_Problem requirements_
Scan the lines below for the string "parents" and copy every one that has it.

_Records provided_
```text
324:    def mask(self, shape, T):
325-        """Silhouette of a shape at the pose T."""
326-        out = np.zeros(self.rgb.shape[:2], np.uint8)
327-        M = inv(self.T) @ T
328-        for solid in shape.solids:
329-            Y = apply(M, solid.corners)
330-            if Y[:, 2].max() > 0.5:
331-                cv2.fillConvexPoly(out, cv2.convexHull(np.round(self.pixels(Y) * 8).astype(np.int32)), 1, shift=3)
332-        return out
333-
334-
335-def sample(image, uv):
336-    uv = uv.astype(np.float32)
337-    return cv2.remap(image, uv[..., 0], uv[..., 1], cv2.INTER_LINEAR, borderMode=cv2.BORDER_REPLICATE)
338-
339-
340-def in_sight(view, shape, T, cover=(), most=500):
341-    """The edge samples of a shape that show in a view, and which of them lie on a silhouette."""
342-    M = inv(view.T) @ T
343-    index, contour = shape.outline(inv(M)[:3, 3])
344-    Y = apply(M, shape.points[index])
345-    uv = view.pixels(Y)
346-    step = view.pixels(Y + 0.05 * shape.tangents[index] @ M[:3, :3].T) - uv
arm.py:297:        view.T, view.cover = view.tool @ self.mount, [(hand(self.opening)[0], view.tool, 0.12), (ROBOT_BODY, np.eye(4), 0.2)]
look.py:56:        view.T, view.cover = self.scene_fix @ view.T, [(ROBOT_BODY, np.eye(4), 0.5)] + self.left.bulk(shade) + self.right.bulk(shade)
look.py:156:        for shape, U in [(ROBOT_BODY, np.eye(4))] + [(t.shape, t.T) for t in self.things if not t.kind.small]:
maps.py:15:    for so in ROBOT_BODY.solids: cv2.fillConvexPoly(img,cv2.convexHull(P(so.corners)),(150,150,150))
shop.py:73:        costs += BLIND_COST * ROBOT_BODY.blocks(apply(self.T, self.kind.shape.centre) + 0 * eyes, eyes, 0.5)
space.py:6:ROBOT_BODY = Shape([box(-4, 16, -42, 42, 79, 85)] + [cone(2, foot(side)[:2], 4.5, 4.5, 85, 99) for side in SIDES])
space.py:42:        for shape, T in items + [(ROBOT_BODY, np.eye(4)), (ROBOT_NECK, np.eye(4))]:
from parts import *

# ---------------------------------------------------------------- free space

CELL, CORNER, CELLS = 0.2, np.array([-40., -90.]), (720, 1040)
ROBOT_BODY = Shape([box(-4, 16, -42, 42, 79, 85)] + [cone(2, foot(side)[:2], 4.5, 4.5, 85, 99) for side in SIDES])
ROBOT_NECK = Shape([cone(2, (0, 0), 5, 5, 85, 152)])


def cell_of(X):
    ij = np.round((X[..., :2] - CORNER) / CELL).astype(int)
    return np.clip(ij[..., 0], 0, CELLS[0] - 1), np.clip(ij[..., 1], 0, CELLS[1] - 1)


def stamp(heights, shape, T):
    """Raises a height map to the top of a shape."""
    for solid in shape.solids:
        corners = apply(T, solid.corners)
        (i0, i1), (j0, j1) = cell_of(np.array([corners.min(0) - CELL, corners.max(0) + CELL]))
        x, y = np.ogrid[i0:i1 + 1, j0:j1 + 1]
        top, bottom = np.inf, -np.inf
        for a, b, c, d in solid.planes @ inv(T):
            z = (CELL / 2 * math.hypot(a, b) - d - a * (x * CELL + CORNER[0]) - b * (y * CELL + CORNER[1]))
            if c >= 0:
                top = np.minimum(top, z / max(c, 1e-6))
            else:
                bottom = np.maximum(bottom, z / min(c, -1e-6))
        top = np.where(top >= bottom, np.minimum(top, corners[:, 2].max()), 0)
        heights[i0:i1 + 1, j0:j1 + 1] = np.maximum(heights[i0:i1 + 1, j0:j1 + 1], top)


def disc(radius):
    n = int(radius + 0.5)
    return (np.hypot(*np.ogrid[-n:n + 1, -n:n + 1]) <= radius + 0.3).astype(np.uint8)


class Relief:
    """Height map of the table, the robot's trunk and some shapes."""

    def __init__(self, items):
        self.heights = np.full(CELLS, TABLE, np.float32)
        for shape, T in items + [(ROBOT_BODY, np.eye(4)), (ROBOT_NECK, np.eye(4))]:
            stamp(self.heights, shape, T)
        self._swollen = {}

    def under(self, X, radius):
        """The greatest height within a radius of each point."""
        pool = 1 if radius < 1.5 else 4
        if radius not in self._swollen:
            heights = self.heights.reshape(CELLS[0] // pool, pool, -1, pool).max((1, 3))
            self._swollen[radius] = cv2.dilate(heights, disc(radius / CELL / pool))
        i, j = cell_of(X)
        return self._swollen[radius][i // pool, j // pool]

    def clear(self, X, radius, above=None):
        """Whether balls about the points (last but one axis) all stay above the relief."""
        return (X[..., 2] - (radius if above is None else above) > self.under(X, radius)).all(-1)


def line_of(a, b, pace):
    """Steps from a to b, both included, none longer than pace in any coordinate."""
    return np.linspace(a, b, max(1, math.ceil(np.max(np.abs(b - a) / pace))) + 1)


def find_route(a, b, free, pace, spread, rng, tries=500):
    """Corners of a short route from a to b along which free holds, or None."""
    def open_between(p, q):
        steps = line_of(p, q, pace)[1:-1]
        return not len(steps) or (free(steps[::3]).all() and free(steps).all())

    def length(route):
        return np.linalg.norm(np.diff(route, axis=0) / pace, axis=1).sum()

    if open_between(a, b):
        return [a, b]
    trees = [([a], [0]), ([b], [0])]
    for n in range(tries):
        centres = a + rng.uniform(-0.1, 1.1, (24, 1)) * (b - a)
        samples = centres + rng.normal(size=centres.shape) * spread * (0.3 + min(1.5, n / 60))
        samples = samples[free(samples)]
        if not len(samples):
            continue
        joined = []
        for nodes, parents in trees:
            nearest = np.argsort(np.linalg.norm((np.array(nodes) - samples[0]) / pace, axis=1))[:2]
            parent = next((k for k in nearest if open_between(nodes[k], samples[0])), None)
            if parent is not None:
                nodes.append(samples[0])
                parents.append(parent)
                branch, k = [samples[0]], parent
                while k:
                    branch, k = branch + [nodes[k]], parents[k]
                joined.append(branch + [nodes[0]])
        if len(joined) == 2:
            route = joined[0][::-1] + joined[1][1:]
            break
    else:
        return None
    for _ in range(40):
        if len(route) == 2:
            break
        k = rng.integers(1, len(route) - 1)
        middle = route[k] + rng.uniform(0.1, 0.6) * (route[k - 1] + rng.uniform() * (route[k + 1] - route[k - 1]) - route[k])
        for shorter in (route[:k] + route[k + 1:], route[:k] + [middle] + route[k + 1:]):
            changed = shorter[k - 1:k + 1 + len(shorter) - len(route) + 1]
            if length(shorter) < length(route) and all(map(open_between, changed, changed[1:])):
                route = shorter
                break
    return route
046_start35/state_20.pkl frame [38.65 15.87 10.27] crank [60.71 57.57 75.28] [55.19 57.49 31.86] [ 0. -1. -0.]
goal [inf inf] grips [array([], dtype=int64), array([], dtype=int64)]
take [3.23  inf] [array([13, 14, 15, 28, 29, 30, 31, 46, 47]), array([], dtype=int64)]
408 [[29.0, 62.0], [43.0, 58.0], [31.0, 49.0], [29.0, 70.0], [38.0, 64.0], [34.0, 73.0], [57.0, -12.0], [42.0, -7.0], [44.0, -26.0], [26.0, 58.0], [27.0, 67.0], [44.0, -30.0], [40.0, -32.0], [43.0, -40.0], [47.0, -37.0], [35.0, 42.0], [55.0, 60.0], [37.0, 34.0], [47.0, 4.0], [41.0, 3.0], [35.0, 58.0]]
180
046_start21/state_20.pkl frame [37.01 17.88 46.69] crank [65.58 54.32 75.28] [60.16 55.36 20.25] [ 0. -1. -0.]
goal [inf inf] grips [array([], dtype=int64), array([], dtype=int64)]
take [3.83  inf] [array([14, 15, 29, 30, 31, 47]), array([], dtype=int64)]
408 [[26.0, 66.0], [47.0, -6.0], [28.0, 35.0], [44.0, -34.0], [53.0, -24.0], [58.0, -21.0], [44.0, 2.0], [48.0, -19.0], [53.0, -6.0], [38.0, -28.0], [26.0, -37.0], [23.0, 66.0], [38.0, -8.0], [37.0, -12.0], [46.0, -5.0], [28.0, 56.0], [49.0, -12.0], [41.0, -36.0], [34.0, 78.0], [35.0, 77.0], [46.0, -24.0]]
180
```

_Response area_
        for nodes, parents in trees:
                parents.append(parent)
                    branch, k = branch + [nodes[k]], parents[k]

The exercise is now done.